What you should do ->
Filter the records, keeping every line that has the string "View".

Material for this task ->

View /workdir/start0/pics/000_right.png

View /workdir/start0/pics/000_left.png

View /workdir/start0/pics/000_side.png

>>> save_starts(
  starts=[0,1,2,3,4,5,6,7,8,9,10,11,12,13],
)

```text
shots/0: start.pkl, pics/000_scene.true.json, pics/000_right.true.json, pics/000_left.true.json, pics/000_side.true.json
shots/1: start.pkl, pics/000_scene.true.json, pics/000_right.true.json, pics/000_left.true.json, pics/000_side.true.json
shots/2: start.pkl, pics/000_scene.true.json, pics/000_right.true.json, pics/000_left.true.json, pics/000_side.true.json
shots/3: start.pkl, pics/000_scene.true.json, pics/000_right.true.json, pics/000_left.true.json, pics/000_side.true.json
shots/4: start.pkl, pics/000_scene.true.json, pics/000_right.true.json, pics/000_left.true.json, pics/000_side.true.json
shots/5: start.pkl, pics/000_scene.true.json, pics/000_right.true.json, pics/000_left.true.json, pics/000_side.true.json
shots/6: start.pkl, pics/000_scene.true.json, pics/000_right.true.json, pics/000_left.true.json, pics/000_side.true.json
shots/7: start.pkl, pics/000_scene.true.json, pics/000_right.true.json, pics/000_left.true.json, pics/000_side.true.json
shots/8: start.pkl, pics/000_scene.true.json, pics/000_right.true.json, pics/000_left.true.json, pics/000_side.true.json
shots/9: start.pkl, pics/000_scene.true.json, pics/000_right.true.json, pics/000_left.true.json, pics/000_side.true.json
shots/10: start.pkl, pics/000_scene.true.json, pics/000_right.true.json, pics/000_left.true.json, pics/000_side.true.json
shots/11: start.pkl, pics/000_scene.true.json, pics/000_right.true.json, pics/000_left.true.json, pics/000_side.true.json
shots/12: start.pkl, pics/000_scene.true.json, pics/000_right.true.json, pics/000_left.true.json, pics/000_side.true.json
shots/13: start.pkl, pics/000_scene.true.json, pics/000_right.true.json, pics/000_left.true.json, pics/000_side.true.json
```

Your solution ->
View /workdir/start0/pics/000_right.png
View /workdir/start0/pics/000_left.png
View /workdir/start0/pics/000_side.png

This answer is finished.